One day last week, I spotted what seemed to me a large and intimidating spider suspended just below eye level on our back deck. Its huge web was spun from the eave down to the back of a wicker sofa then to the facing of the door into our sunroom, completing a sticky triangle that effectively blocked passage. Without much thought, I went to the closet to get a broom so I could sweep it all away.
I called out to Martha, who was sitting in the living room reading a book. “Do you want to see a big spider and its impressive web before I get rid of it?” She came to the kitchen window and peered out. “Wow,” she said. And then, after a pause, “She worked hard all day.”

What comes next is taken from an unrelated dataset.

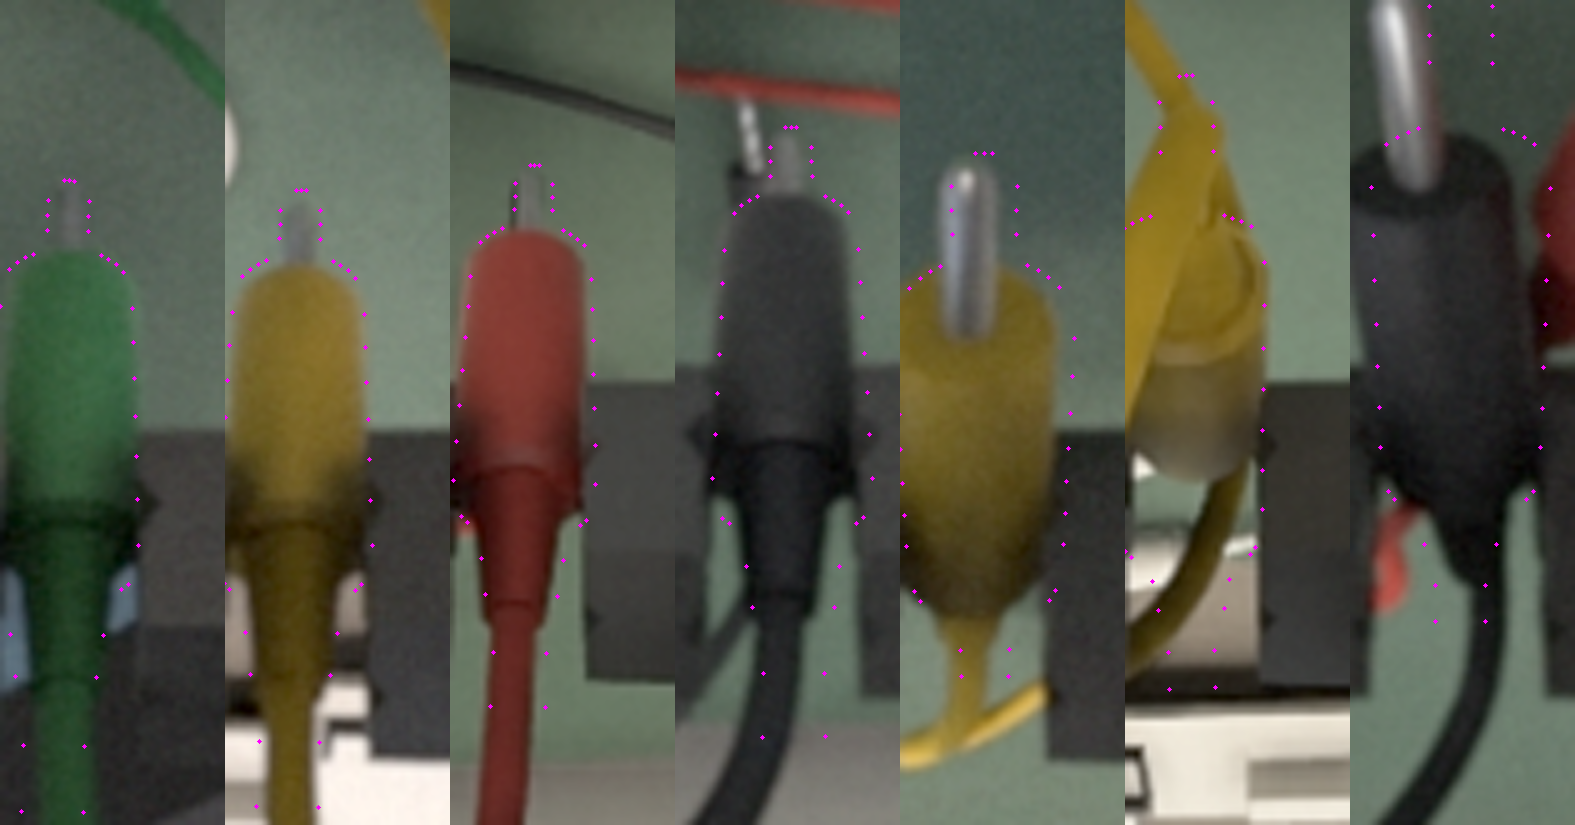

Those words turned the broom in my hand into a weapon of mass destruction. “So you think I should leave her alone?” I asked. (Notice she was now personalized.) “Your choice,” Martha said, walking away from the window and back to the living room. When she sat down again, she called out, “Why don’t you find out what kind of spider it is?”
Such a reprieve seemed only fair. So I leaned the broom against the sunroom door and found my laptop. I searched “types of spiders” and scrolled through the images. I found a picture that seemed to match the creature I was eyeing with some trepidation, and then clicked the link to the website where it was identified. The fearful arachnid blocking passage from the sunroom to the deck turned out to be a “garden spider” whose bite was “unpleasant but harmless to humans.”
I closed the laptop, picked up the broom and went to the living room. I reported my finding to Martha and said, “I can’t very well destroy Charlotte. I guess I’ll leave her there as part of the protected wildlife in our backyard.” She looked up from her book, her face beaming with a triumphant grin.